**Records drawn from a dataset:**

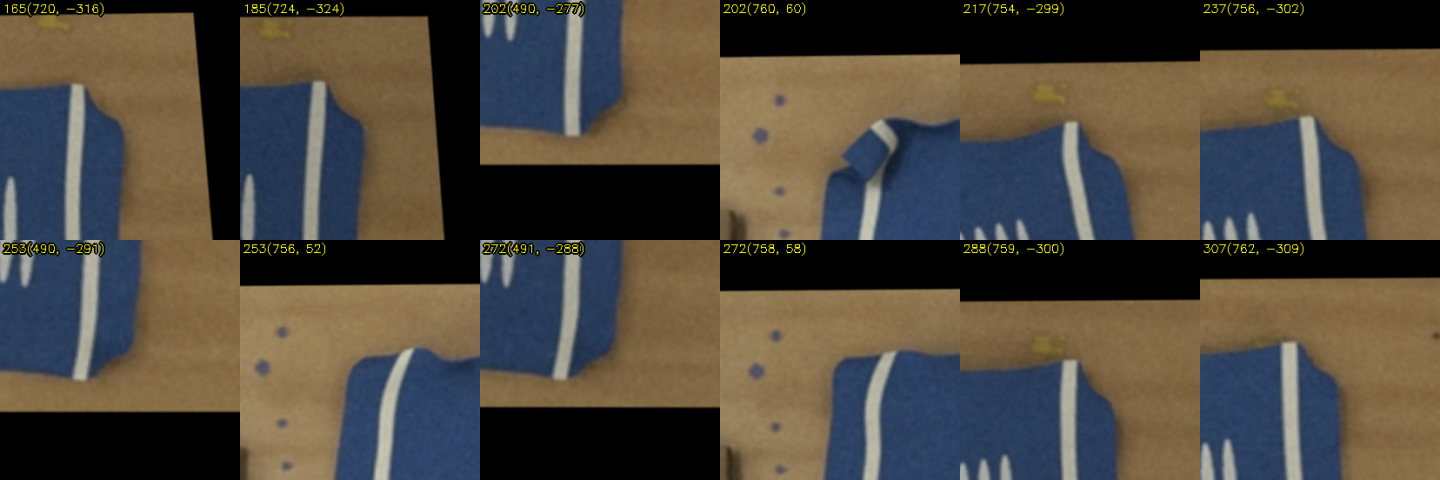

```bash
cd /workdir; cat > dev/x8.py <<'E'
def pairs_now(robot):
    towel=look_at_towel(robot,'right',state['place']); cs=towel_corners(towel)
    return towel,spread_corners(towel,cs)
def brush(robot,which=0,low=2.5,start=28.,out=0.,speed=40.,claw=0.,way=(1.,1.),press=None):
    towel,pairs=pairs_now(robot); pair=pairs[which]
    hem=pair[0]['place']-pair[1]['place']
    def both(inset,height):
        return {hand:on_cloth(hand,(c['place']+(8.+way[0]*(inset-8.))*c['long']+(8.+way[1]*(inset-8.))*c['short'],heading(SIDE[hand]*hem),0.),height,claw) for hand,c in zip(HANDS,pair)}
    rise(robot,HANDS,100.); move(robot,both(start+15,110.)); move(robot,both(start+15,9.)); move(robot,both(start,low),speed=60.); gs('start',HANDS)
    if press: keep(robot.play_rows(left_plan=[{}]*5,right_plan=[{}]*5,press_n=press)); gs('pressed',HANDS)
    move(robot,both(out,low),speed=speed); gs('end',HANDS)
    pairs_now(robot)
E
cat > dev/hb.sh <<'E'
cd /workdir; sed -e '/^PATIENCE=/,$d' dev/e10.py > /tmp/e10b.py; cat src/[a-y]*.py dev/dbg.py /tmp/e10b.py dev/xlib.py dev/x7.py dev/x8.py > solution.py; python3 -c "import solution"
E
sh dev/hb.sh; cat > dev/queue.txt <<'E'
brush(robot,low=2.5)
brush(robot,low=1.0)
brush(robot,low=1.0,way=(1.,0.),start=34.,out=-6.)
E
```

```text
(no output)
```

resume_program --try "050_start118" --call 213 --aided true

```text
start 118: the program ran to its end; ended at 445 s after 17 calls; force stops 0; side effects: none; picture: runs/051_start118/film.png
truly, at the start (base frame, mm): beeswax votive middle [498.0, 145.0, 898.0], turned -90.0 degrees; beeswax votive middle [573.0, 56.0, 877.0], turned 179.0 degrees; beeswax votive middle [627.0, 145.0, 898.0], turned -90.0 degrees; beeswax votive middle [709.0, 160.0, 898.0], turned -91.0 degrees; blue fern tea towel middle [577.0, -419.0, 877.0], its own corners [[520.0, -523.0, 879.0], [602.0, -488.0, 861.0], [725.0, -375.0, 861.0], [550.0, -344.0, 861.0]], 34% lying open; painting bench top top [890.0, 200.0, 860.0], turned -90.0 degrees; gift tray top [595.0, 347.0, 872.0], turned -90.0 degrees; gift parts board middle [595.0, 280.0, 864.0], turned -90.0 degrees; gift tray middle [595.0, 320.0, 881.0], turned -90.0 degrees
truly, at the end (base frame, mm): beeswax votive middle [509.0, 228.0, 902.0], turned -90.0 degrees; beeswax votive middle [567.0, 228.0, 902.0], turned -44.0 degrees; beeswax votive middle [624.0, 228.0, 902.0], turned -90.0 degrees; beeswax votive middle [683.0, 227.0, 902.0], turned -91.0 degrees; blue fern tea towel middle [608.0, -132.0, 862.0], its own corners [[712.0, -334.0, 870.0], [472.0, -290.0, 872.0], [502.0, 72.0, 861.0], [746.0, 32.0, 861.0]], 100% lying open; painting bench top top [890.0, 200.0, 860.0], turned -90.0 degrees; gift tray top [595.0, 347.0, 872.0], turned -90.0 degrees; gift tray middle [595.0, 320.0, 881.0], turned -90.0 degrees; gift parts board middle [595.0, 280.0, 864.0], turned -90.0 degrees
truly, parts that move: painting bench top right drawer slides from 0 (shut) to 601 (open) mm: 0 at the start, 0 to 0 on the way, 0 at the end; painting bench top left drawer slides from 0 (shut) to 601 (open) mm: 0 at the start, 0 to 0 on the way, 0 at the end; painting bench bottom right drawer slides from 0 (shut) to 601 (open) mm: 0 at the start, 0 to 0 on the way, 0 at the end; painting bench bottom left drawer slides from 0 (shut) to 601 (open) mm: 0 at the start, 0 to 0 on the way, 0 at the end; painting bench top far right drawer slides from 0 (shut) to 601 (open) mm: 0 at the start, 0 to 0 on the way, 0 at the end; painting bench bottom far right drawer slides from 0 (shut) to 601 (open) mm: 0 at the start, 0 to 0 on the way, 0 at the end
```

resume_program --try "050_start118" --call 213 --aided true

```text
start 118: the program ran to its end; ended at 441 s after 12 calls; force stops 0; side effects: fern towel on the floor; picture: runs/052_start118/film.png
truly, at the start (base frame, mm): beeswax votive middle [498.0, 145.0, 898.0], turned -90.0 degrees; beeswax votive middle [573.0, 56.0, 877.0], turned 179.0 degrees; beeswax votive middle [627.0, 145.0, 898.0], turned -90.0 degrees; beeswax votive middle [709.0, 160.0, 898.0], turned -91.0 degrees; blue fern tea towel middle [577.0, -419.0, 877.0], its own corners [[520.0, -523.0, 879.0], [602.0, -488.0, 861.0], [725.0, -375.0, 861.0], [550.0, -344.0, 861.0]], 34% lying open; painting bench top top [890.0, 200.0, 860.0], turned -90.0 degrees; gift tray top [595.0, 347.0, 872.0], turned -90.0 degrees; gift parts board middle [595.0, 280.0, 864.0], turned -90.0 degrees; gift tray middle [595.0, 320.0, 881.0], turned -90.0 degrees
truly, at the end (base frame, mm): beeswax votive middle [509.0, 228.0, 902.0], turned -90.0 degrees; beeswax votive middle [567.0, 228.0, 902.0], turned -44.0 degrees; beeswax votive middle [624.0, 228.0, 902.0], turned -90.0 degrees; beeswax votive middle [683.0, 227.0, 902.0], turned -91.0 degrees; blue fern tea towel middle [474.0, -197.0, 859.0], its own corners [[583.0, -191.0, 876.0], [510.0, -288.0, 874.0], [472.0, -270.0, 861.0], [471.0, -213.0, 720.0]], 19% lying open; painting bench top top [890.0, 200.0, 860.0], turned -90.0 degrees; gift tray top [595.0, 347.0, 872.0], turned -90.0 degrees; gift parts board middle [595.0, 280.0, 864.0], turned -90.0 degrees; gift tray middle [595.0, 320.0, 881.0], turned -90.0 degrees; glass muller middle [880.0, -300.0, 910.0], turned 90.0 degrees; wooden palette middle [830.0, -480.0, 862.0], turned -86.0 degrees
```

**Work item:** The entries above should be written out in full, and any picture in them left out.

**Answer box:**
```bash
cd /workdir; cat > dev/x8.py <<'E'
def pairs_now(robot):
    towel=look_at_towel(robot,'right',state['place']); cs=towel_corners(towel)
    return towel,spread_corners(towel,cs)
def brush(robot,which=0,low=2.5,start=28.,out=0.,speed=40.,claw=0.,way=(1.,1.),press=None):
    towel,pairs=pairs_now(robot); pair=pairs[which]
    hem=pair[0]['place']-pair[1]['place']
    def both(inset,height):
        return {hand:on_cloth(hand,(c['place']+(8.+way[0]*(inset-8.))*c['long']+(8.+way[1]*(inset-8.))*c['short'],heading(SIDE[hand]*hem),0.),height,claw) for hand,c in zip(HANDS,pair)}
    rise(robot,HANDS,100.); move(robot,both(start+15,110.)); move(robot,both(start+15,9.)); move(robot,both(start,low),speed=60.); gs('start',HANDS)
    if press: keep(robot.play_rows(left_plan=[{}]*5,right_plan=[{}]*5,press_n=press)); gs('pressed',HANDS)
    move(robot,both(out,low),speed=speed); gs('end',HANDS)
    pairs_now(robot)
E
cat > dev/hb.sh <<'E'
cd /workdir; sed -e '/^PATIENCE=/,$d' dev/e10.py > /tmp/e10b.py; cat src/[a-y]*.py dev/dbg.py /tmp/e10b.py dev/xlib.py dev/x7.py dev/x8.py > solution.py; python3 -c "import solution"
E
sh dev/hb.sh; cat > dev/queue.txt <<'E'
brush(robot,low=2.5)
brush(robot,low=1.0)
brush(robot,low=1.0,way=(1.,0.),start=34.,out=-6.)
E
```

```text
(no output)
```

resume_program --try "050_start118" --call 213 --aided true

```text
start 118: the program ran to its end; ended at 445 s after 17 calls; force stops 0; side effects: none; picture: runs/051_start118/film.png
truly, at the start (base frame, mm): beeswax votive middle [498.0, 145.0, 898.0], turned -90.0 degrees; beeswax votive middle [573.0, 56.0, 877.0], turned 179.0 degrees; beeswax votive middle [627.0, 145.0, 898.0], turned -90.0 degrees; beeswax votive middle [709.0, 160.0, 898.0], turned -91.0 degrees; blue fern tea towel middle [577.0, -419.0, 877.0], its own corners [[520.0, -523.0, 879.0], [602.0, -488.0, 861.0], [725.0, -375.0, 861.0], [550.0, -344.0, 861.0]], 34% lying open; painting bench top top [890.0, 200.0, 860.0], turned -90.0 degrees; gift tray top [595.0, 347.0, 872.0], turned -90.0 degrees; gift parts board middle [595.0, 280.0, 864.0], turned -90.0 degrees; gift tray middle [595.0, 320.0, 881.0], turned -90.0 degrees
truly, at the end (base frame, mm): beeswax votive middle [509.0, 228.0, 902.0], turned -90.0 degrees; beeswax votive middle [567.0, 228.0, 902.0], turned -44.0 degrees; beeswax votive middle [624.0, 228.0, 902.0], turned -90.0 degrees; beeswax votive middle [683.0, 227.0, 902.0], turned -91.0 degrees; blue fern tea towel middle [608.0, -132.0, 862.0], its own corners [[712.0, -334.0, 870.0], [472.0, -290.0, 872.0], [502.0, 72.0, 861.0], [746.0, 32.0, 861.0]], 100% lying open; painting bench top top [890.0, 200.0, 860.0], turned -90.0 degrees; gift tray top [595.0, 347.0, 872.0], turned -90.0 degrees; gift tray middle [595.0, 320.0, 881.0], turned -90.0 degrees; gift parts board middle [595.0, 280.0, 864.0], turned -90.0 degrees
truly, parts that move: painting bench top right drawer slides from 0 (shut) to 601 (open) mm: 0 at the start, 0 to 0 on the way, 0 at the end; painting bench top left drawer slides from 0 (shut) to 601 (open) mm: 0 at the start, 0 to 0 on the way, 0 at the end; painting bench bottom right drawer slides from 0 (shut) to 601 (open) mm: 0 at the start, 0 to 0 on the way, 0 at the end; painting bench bottom left drawer slides from 0 (shut) to 601 (open) mm: 0 at the start, 0 to 0 on the way, 0 at the end; painting bench top far right drawer slides from 0 (shut) to 601 (open) mm: 0 at the start, 0 to 0 on the way, 0 at the end; painting bench bottom far right drawer slides from 0 (shut) to 601 (open) mm: 0 at the start, 0 to 0 on the way, 0 at the end
```

resume_program --try "050_start118" --call 213 --aided true

```text
start 118: the program ran to its end; ended at 441 s after 12 calls; force stops 0; side effects: fern towel on the floor; picture: runs/052_start118/film.png
truly, at the start (base frame, mm): beeswax votive middle [498.0, 145.0, 898.0], turned -90.0 degrees; beeswax votive middle [573.0, 56.0, 877.0], turned 179.0 degrees; beeswax votive middle [627.0, 145.0, 898.0], turned -90.0 degrees; beeswax votive middle [709.0, 160.0, 898.0], turned -91.0 degrees; blue fern tea towel middle [577.0, -419.0, 877.0], its own corners [[520.0, -523.0, 879.0], [602.0, -488.0, 861.0], [725.0, -375.0, 861.0], [550.0, -344.0, 861.0]], 34% lying open; painting bench top top [890.0, 200.0, 860.0], turned -90.0 degrees; gift tray top [595.0, 347.0, 872.0], turned -90.0 degrees; gift parts board middle [595.0, 280.0, 864.0], turned -90.0 degrees; gift tray middle [595.0, 320.0, 881.0], turned -90.0 degrees
truly, at the end (base frame, mm): beeswax votive middle [509.0, 228.0, 902.0], turned -90.0 degrees; beeswax votive middle [567.0, 228.0, 902.0], turned -44.0 degrees; beeswax votive middle [624.0, 228.0, 902.0], turned -90.0 degrees; beeswax votive middle [683.0, 227.0, 902.0], turned -91.0 degrees; blue fern tea towel middle [474.0, -197.0, 859.0], its own corners [[583.0, -191.0, 876.0], [510.0, -288.0, 874.0], [472.0, -270.0, 861.0], [471.0, -213.0, 720.0]], 19% lying open; painting bench top top [890.0, 200.0, 860.0], turned -90.0 degrees; gift tray top [595.0, 347.0, 872.0], turned -90.0 degrees; gift parts board middle [595.0, 280.0, 864.0], turned -90.0 degrees; gift tray middle [595.0, 320.0, 881.0], turned -90.0 degrees; glass muller middle [880.0, -300.0, 910.0], turned 90.0 degrees; wooden palette middle [830.0, -480.0, 862.0], turned -86.0 degrees
```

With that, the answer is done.